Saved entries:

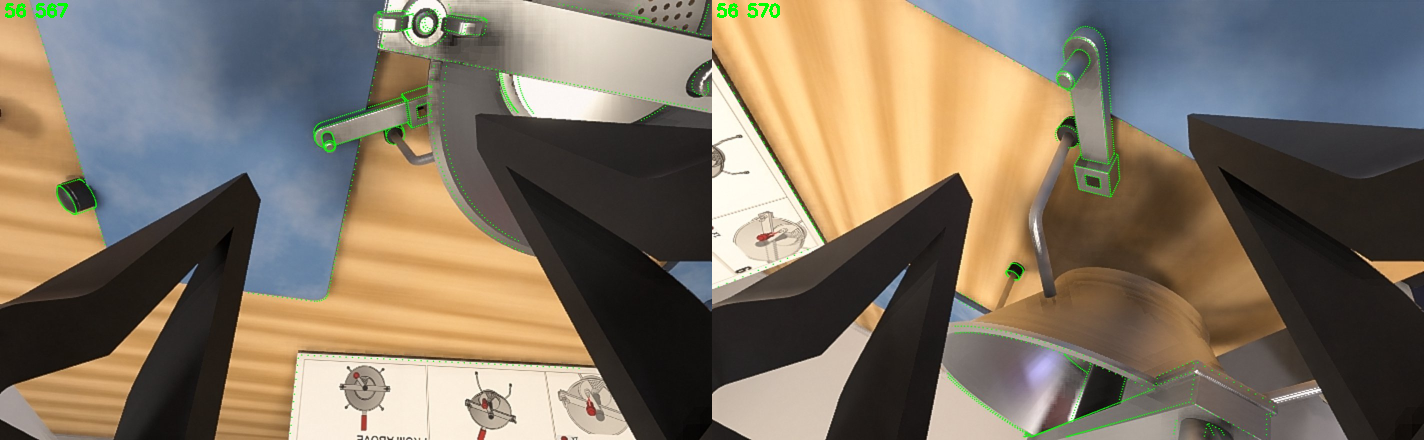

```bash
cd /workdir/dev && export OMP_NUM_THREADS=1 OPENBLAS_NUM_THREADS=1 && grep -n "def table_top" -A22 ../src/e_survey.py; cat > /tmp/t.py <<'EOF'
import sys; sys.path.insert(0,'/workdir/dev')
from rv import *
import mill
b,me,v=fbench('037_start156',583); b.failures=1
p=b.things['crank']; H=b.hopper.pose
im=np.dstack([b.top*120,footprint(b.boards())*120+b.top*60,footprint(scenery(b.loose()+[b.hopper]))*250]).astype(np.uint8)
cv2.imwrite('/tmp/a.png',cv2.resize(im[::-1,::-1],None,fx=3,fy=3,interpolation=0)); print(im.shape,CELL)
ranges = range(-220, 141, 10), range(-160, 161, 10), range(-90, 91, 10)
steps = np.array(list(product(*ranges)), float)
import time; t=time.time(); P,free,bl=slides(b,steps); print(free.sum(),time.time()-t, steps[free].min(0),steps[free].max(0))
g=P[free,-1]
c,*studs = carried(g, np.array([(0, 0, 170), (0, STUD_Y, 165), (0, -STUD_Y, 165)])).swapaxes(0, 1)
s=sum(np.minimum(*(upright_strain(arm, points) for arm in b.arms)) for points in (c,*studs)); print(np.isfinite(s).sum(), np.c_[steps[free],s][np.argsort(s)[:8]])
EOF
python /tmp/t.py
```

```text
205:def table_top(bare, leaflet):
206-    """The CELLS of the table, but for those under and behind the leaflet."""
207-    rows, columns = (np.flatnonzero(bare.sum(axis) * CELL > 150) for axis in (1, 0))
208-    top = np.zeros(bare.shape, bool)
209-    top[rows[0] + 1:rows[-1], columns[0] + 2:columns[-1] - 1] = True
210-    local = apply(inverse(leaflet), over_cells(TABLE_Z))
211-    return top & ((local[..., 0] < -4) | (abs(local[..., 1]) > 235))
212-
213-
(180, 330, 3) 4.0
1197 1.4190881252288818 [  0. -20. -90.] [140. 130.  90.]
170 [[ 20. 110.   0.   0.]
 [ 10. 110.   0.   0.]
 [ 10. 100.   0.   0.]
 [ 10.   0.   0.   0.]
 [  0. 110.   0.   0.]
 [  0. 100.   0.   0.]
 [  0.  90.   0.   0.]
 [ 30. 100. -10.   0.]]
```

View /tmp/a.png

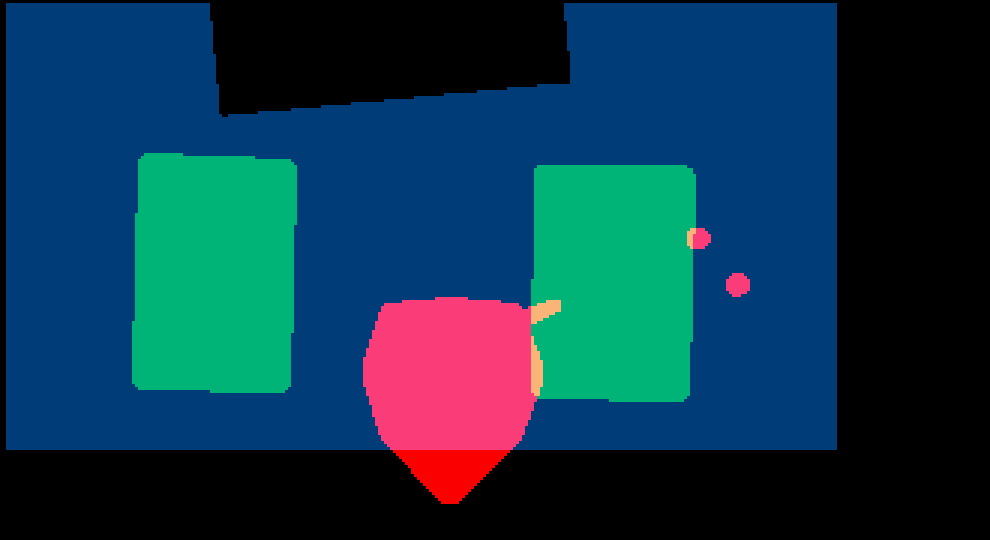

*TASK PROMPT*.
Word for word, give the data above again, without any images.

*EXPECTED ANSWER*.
```bash
cd /workdir/dev && export OMP_NUM_THREADS=1 OPENBLAS_NUM_THREADS=1 && grep -n "def table_top" -A22 ../src/e_survey.py; cat > /tmp/t.py <<'EOF'
import sys; sys.path.insert(0,'/workdir/dev')
from rv import *
import mill
b,me,v=fbench('037_start156',583); b.failures=1
p=b.things['crank']; H=b.hopper.pose
im=np.dstack([b.top*120,footprint(b.boards())*120+b.top*60,footprint(scenery(b.loose()+[b.hopper]))*250]).astype(np.uint8)
cv2.imwrite('/tmp/a.png',cv2.resize(im[::-1,::-1],None,fx=3,fy=3,interpolation=0)); print(im.shape,CELL)
ranges = range(-220, 141, 10), range(-160, 161, 10), range(-90, 91, 10)
steps = np.array(list(product(*ranges)), float)
import time; t=time.time(); P,free,bl=slides(b,steps); print(free.sum(),time.time()-t, steps[free].min(0),steps[free].max(0))
g=P[free,-1]
c,*studs = carried(g, np.array([(0, 0, 170), (0, STUD_Y, 165), (0, -STUD_Y, 165)])).swapaxes(0, 1)
s=sum(np.minimum(*(upright_strain(arm, points) for arm in b.arms)) for points in (c,*studs)); print(np.isfinite(s).sum(), np.c_[steps[free],s][np.argsort(s)[:8]])
EOF
python /tmp/t.py
```

```text
205:def table_top(bare, leaflet):
206-    """The CELLS of the table, but for those under and behind the leaflet."""
207-    rows, columns = (np.flatnonzero(bare.sum(axis) * CELL > 150) for axis in (1, 0))
208-    top = np.zeros(bare.shape, bool)
209-    top[rows[0] + 1:rows[-1], columns[0] + 2:columns[-1] - 1] = True
210-    local = apply(inverse(leaflet), over_cells(TABLE_Z))
211-    return top & ((local[..., 0] < -4) | (abs(local[..., 1]) > 235))
212-
213-
(180, 330, 3) 4.0
1197 1.4190881252288818 [  0. -20. -90.] [140. 130.  90.]
170 [[ 20. 110.   0.   0.]
 [ 10. 110.   0.   0.]
 [ 10. 100.   0.   0.]
 [ 10.   0.   0.   0.]
 [  0. 110.   0.   0.]
 [  0. 100.   0.   0.]
 [  0.  90.   0.   0.]
 [ 30. 100. -10.   0.]]
```

View /tmp/a.png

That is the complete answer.